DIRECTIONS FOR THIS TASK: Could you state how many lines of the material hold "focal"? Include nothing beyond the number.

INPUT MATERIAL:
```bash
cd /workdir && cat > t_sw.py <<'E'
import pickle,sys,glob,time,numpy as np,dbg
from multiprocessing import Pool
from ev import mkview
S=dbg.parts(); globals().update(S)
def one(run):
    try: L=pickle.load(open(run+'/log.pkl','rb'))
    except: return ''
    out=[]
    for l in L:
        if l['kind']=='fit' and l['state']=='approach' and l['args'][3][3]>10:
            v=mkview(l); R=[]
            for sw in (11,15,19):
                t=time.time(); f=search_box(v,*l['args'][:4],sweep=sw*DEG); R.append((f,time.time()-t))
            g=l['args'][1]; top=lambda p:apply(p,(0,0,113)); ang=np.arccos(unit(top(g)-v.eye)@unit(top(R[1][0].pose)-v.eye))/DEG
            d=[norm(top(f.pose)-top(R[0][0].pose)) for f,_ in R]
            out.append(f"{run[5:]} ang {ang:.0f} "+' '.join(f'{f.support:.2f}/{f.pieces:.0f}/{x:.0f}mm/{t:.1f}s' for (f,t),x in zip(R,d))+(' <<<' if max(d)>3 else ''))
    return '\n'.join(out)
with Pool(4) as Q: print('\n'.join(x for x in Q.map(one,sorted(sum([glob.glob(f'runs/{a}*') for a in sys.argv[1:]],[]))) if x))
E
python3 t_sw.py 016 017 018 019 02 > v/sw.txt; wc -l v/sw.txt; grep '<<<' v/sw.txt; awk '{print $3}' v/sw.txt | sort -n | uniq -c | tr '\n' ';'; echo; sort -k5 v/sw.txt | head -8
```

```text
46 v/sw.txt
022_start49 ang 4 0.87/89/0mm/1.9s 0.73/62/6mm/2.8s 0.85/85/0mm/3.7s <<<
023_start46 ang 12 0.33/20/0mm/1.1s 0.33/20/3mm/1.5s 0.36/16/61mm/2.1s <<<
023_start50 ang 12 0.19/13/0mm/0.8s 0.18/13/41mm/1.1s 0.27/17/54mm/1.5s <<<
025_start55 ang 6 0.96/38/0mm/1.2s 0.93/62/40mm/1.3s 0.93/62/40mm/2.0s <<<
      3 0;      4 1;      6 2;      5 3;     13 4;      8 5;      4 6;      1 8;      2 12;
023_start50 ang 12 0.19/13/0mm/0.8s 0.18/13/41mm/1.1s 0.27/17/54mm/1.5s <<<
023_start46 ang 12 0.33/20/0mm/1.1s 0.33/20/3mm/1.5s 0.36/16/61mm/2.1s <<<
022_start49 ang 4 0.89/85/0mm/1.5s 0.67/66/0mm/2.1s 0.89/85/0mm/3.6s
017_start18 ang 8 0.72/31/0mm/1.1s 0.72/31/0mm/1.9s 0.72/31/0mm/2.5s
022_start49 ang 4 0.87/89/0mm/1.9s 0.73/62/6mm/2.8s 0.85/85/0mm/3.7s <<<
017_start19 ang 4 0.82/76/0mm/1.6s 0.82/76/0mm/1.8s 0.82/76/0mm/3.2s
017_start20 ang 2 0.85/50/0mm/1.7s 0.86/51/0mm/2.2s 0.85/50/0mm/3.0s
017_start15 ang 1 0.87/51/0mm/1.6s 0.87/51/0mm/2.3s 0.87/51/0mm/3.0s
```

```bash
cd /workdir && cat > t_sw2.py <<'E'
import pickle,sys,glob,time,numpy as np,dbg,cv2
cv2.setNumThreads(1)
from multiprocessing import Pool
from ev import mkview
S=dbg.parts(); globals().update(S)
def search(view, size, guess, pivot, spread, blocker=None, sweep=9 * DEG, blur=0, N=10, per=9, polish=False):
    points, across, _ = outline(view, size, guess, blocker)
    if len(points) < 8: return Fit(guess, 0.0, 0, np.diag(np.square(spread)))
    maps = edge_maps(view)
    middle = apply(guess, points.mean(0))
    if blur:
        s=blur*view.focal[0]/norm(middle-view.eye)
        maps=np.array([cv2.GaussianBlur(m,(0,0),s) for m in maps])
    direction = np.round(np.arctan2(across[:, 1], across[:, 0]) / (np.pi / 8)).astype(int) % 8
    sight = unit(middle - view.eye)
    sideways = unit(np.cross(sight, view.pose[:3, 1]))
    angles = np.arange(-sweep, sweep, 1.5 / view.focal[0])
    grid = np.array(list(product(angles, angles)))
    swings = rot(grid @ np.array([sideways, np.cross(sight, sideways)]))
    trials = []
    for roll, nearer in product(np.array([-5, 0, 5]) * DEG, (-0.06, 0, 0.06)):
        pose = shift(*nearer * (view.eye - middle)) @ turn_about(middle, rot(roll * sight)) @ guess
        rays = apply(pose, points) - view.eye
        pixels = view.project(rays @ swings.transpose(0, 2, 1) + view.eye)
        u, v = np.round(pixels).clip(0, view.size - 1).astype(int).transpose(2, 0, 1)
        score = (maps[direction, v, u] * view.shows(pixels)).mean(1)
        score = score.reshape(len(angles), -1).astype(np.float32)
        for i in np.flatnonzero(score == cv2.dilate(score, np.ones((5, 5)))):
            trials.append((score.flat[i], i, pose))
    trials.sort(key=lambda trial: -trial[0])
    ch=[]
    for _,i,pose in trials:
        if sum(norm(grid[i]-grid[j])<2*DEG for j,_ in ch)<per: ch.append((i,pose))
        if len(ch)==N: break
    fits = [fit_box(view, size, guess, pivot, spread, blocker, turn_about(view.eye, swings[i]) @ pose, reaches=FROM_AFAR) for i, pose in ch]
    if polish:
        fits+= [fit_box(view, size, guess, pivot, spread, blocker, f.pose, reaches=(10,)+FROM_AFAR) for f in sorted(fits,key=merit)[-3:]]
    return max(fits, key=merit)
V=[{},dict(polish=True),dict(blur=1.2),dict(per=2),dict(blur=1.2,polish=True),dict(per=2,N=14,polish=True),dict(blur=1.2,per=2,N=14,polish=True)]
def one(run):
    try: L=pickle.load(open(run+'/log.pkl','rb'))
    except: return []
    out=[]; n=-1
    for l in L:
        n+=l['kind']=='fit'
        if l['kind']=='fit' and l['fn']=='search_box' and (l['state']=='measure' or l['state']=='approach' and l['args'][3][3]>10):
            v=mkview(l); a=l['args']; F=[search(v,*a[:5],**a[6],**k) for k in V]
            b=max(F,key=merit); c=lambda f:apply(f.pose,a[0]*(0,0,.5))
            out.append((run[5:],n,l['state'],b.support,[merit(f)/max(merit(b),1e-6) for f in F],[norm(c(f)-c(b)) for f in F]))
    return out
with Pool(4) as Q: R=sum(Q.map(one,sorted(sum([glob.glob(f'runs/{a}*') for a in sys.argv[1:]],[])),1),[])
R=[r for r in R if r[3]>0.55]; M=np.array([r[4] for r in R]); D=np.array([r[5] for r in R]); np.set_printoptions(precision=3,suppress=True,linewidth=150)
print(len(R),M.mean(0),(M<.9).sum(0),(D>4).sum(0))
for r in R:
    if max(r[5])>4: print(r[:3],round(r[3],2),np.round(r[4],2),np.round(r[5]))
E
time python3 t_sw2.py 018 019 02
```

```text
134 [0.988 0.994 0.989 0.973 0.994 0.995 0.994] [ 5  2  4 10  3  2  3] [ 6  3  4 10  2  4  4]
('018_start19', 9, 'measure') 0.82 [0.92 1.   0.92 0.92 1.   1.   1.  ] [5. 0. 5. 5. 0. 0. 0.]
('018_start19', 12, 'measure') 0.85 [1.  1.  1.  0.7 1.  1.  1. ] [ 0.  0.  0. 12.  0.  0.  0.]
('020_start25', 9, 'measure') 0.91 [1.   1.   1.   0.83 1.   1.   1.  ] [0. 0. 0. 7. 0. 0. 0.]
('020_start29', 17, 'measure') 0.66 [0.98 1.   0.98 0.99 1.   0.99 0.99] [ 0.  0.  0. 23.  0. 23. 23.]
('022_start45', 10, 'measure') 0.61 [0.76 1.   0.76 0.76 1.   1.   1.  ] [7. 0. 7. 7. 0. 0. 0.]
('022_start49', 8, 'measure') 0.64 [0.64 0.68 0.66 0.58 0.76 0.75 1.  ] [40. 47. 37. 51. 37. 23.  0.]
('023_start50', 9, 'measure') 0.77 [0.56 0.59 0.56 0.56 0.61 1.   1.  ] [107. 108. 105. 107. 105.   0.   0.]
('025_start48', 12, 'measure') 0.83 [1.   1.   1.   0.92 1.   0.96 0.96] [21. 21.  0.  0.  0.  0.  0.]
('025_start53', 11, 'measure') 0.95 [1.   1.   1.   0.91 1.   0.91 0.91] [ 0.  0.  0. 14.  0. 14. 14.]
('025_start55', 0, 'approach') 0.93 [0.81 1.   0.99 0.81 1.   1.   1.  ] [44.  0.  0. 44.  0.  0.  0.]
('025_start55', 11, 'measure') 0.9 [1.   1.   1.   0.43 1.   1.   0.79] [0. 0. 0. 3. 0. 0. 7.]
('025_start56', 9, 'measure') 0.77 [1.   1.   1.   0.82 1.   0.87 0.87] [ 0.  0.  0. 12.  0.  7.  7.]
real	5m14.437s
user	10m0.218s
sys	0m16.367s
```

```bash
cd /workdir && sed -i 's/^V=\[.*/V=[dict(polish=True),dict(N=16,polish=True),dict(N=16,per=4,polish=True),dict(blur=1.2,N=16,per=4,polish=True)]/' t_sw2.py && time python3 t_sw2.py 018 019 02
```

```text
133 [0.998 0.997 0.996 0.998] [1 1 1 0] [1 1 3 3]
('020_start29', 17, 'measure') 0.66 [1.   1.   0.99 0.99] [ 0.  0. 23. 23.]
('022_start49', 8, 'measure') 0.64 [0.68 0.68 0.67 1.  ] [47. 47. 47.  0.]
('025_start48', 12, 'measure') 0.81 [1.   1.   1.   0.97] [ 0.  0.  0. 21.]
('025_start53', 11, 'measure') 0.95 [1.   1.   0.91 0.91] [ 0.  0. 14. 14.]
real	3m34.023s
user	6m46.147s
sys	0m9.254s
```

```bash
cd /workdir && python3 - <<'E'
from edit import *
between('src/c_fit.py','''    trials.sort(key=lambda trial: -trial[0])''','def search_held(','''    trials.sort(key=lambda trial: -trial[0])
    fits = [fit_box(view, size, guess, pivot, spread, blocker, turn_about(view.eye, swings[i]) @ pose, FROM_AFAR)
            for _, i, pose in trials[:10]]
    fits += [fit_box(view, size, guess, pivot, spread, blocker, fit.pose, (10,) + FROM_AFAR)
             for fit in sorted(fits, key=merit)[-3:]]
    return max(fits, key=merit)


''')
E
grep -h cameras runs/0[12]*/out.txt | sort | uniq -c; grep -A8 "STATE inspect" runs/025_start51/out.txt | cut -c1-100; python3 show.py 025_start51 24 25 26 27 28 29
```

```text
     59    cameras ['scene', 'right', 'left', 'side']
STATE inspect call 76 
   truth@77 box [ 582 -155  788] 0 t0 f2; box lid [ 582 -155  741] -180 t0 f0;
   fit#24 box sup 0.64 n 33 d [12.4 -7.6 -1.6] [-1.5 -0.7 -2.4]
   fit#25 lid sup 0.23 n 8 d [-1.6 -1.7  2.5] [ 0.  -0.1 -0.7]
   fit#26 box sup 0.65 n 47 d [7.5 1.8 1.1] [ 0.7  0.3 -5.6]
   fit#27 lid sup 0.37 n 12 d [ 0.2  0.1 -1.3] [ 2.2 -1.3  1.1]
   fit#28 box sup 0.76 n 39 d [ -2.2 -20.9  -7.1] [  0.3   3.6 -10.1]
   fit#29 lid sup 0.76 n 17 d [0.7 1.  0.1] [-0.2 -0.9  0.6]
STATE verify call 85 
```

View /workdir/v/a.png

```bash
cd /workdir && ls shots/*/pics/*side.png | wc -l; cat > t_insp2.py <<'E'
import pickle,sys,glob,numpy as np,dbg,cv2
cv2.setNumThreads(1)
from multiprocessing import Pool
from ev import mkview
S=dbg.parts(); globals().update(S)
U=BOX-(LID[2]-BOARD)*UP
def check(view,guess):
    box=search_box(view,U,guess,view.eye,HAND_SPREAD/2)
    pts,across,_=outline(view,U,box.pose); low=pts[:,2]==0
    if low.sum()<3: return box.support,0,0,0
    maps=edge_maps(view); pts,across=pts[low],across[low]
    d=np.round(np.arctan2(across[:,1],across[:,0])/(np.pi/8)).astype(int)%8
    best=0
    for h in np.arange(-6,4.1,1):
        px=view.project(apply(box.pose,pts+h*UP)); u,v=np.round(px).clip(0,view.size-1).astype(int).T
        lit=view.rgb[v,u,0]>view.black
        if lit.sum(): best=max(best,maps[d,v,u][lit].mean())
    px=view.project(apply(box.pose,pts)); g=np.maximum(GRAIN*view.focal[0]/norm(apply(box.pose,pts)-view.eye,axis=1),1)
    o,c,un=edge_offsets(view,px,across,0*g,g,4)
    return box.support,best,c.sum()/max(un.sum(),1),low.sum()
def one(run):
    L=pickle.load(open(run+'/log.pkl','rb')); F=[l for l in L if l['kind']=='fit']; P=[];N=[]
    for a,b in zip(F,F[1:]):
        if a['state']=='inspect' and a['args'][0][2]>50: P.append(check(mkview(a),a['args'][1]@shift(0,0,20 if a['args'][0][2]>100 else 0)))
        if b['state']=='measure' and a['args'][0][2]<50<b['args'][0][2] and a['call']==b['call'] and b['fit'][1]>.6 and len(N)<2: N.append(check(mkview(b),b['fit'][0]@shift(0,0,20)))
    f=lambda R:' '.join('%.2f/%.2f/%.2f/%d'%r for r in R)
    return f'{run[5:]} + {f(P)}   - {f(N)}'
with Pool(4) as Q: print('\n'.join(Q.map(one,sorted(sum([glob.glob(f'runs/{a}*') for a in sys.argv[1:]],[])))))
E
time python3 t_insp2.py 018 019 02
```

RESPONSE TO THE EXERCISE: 3